Dans son livre de 1840, De la démocratie en Amérique, le célèbre diplomate et historien français Alexis de Tocqueville écrivait :
Je pense donc que l’espèce d’oppression dont les peuples démocratiques sont menacés ne ressemblera à rien de ce qui l’a précédée dans le monde ; … je vois une foule innombrable d’hommes semblables et égaux qui tournent sans repos sur eux-mêmes pour se procurer de petits et vulgaires plaisirs, dont ils emplissent leur âme. Chacun d’eux, retiré à l’écart, est comme étranger à la destinée de tous les autres : ses enfants et ses amis particuliers forment pour lui toute l’espèce humaine ; quant au demeurant de ses concitoyens, il est à côté d’eux, mais il ne les voit pas ; il les touche et ne les sent point ; il n’existe qu’en lui-même et pour lui seul, et s’il lui reste encore une famille, on peut dire du moins qu’il n’a plus de patrie….

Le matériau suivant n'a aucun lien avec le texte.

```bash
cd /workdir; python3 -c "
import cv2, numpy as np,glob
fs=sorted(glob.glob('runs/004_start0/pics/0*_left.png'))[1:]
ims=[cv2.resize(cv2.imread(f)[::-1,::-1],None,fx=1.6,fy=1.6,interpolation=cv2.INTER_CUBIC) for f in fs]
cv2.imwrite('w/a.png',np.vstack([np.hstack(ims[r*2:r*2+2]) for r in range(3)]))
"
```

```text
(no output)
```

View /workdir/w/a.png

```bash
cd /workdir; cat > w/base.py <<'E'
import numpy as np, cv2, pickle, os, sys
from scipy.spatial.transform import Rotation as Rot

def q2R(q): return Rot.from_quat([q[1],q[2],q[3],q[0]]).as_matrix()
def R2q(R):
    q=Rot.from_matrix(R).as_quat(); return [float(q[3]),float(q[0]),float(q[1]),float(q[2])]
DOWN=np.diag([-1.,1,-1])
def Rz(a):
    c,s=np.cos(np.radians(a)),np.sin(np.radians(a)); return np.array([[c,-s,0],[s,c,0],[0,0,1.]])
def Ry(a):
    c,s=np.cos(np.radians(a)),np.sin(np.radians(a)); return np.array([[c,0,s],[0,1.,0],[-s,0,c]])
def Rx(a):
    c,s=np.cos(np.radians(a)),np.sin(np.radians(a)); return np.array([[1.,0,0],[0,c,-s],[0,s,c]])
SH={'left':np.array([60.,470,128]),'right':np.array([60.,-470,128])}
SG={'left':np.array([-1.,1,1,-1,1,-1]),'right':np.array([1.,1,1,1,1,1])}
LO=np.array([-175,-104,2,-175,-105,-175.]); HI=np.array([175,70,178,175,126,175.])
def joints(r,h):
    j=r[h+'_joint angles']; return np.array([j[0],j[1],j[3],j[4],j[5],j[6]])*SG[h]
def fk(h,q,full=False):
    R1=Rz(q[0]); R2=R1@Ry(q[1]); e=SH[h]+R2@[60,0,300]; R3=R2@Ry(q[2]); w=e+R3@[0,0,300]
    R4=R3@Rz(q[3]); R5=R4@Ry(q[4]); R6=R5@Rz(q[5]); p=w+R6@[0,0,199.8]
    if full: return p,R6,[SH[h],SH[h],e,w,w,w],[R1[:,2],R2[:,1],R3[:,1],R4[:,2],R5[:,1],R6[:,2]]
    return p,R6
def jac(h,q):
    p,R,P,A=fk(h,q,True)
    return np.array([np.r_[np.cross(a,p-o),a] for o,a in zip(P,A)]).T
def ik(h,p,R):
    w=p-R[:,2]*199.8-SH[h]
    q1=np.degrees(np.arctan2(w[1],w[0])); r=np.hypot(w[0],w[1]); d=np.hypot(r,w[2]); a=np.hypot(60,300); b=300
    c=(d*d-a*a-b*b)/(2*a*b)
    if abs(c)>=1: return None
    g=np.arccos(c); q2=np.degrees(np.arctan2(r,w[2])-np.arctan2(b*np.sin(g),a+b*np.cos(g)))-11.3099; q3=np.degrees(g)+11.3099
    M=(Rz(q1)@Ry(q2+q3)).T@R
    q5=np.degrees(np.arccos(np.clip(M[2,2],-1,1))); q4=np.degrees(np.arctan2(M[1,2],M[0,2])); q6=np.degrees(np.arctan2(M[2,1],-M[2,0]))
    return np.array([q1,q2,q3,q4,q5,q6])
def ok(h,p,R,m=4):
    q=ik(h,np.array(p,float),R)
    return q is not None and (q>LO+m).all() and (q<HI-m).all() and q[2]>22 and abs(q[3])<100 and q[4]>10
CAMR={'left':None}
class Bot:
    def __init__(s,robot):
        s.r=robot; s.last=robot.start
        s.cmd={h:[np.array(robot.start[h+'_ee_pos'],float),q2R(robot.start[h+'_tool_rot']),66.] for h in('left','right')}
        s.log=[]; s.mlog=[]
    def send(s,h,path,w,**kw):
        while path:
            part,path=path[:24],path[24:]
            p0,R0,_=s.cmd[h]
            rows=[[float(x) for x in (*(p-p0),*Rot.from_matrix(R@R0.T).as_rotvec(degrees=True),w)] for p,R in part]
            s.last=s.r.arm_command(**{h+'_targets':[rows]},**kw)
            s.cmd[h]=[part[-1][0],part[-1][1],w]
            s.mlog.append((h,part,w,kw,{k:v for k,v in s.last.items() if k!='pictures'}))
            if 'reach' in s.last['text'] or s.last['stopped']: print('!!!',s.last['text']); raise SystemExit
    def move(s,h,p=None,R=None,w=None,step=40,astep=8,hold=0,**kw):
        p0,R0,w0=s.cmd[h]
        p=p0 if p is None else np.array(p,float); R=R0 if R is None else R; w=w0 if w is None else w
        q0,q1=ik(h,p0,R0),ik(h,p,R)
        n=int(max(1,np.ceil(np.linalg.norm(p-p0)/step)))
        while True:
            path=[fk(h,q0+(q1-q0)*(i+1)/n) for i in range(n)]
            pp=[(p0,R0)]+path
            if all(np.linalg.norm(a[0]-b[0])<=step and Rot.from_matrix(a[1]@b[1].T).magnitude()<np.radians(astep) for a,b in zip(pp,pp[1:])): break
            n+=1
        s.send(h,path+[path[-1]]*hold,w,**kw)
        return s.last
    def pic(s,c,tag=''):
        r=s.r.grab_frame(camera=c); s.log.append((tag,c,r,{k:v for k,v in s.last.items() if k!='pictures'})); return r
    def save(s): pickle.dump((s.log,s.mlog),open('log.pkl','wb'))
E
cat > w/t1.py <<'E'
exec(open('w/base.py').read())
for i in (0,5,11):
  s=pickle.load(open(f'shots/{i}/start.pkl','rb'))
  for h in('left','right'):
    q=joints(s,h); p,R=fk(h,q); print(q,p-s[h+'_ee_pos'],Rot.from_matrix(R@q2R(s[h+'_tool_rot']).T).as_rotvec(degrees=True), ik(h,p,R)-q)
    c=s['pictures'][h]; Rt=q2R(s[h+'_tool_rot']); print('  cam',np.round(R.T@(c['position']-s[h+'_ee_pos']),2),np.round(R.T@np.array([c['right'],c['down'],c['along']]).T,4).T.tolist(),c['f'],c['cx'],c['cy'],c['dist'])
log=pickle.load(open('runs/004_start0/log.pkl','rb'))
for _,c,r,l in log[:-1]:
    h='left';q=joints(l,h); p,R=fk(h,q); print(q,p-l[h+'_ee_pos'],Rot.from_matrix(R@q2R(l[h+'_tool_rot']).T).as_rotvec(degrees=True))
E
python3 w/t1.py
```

Après avoir pris ainsi tour à tour dans ses puissantes mains chaque individu, et l’avoir pétri à sa guise, le souverain étend ses bras sur la société tout entière ; il en couvre la surface d’un réseau de petites règles compliquées, minutieuses et uniformes, à travers lesquelles les esprits les plus originaux et les âmes les plus vigoureuses ne sauraient se faire jour pour dépasser la foule ; il ne brise pas les volontés, mais il les amollit, les plie et les dirige ; il force rarement d’agir, mais il s’oppose sans cesse à ce qu’on agisse ; il ne détruit point, il empêche de naître ; il ne tyrannise point, il gêne, il comprime, il énerve, il éteint, il hébète, et il réduit enfin chaque nation à n’être plus qu’un troupeau d’animaux timides et industrieux, dont le gouvernement est le berger. »
La description de Tocqueville date d’il y a presque deux siècles, mais elle s’applique – de manière effrayante – à l’Europe d’aujourd’hui.
Jiří Payne est un Tchèque conservateur, membre du Parlement européen et du groupe Europe de la liberté et de la démocratie directe. Il a été membre de la Chambre des députés de la République tchèque (1993-2002) et cofondateur et coprésident des Amis de la Judée et de la Samarie au Parlement européen. Il est co-auteur de It Can Work Differently: Searching for an Alternative Arrangement of the Continent (2018) et Stolen Europe (2015).